Por Ricardo Hurtubia, académico de la Universidad Católica e investigador del Centro de Desarrollo Urbano Sustentable (CEDEUS).
La Ciclorecreovía -el cierre temporal de calles en fines de semana para dedicarlas al uso exclusivo de peatones y ciclistas- es probablemente una de las mejores cosas que ocurren en Santiago. Por algunas horas el silencio se apodera de nuestras calles, las que se llenan de familias y deportistas que aprovechan esta oportunidad, tan escasa, de usar un espacio que habitualmente les es negado. Con la pandemia y el encierro, la demanda por este tipo de medidas ha crecido fuertemente. Durante el bloque deportivo de los fines de semana las calles se vuelven más vitales, evidenciando que la ciudadanía aprecia la medida y que su fortalecimiento y expansión son necesarios.

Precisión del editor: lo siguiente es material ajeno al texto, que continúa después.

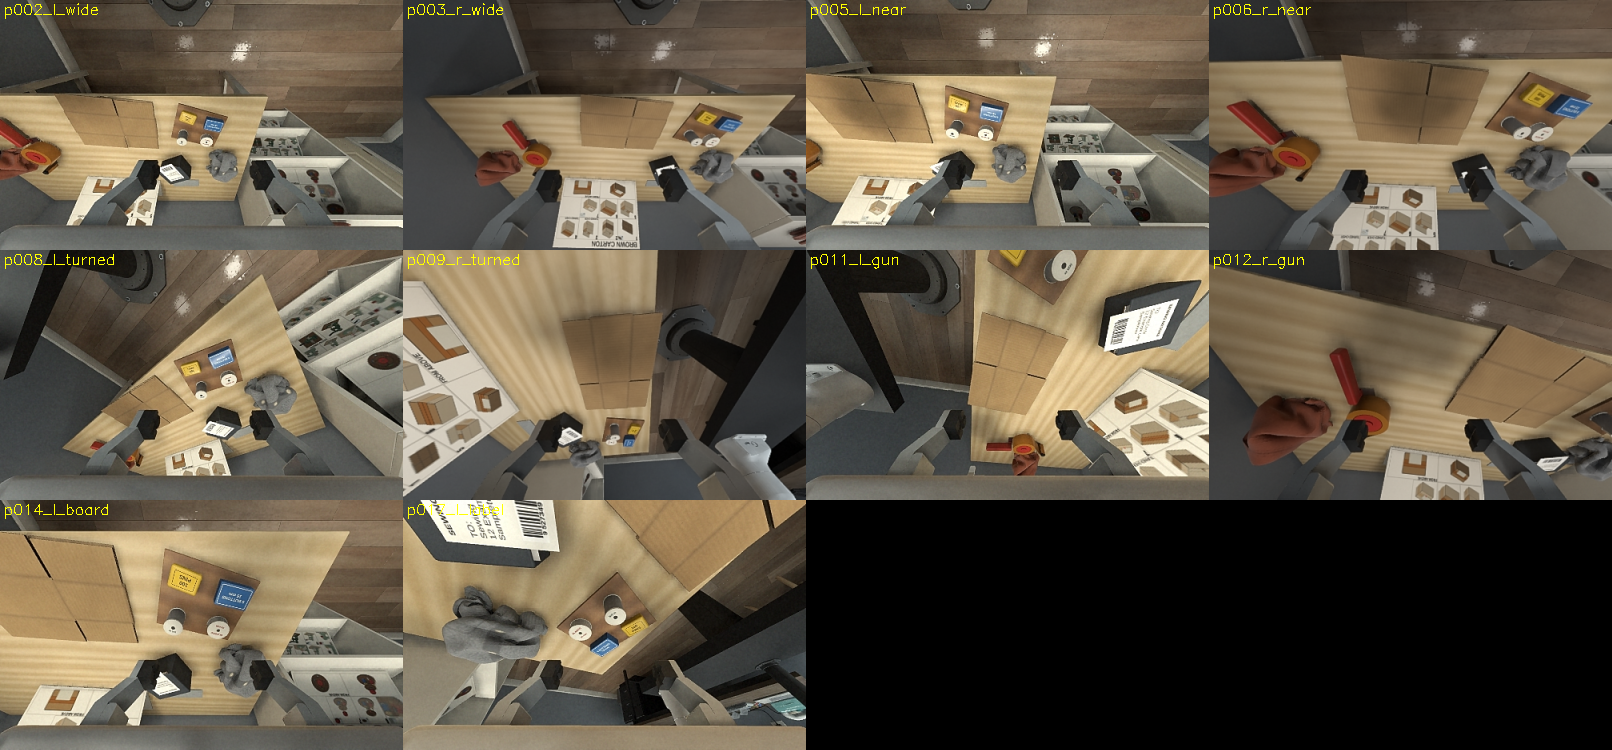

Recientemente se anunció el cierre de un tramo de la Ciclorecreovía en Providencia, producto de la tensión que implica la incursión recurrente de cicletadas de protesta en su recorrido. Es paradojal que el movimiento que protesta en bicicleta (generalmente asociado a una demanda por ciudades más justas y seguras para ciclistas y peatones) termine causando esto, producto del mal actuar de unos pocos de sus participantes. Es de esperar que organizaciones sociales y ciclistas puedan manifestar sus justas demandas sin dañar algo que evidentemente contribuye a lo que ellos mismos aspiran.
Sin embargo, la verdadera amenaza para iniciativas como la Ciclorecreovía no son estas protestas, sino su fragilidad financiera y la falta de una visión y gobernanza territorial que permitan su adecuado desarrollo y expansión. Su financiamiento depende principalmente del auspicio y avisaje de privados, y de algunos escasos fondos públicos. Esto explica que este tipo de medidas se dé más en comunas de altos ingresos, lo que es un síntoma más de la desigualdad que caracteriza a nuestras ciudades.
Es necesario un mayor financiamiento y compromiso público con este tipo de medidas. No sólo por su aporte a la salud física y mental de quienes las utilizan, sino también por su potencial contribución a la cohesión social, al abrir espacios de encuentro ciudadano, y al evidenciar la ciudad que emerge si cambiamos nuestros hábitos de movilidad. Cambio que nuestras ciudades, junto a sus habitantes, necesitan para adaptarse y sobrevivir a la amenaza del cambio climático que se avecina.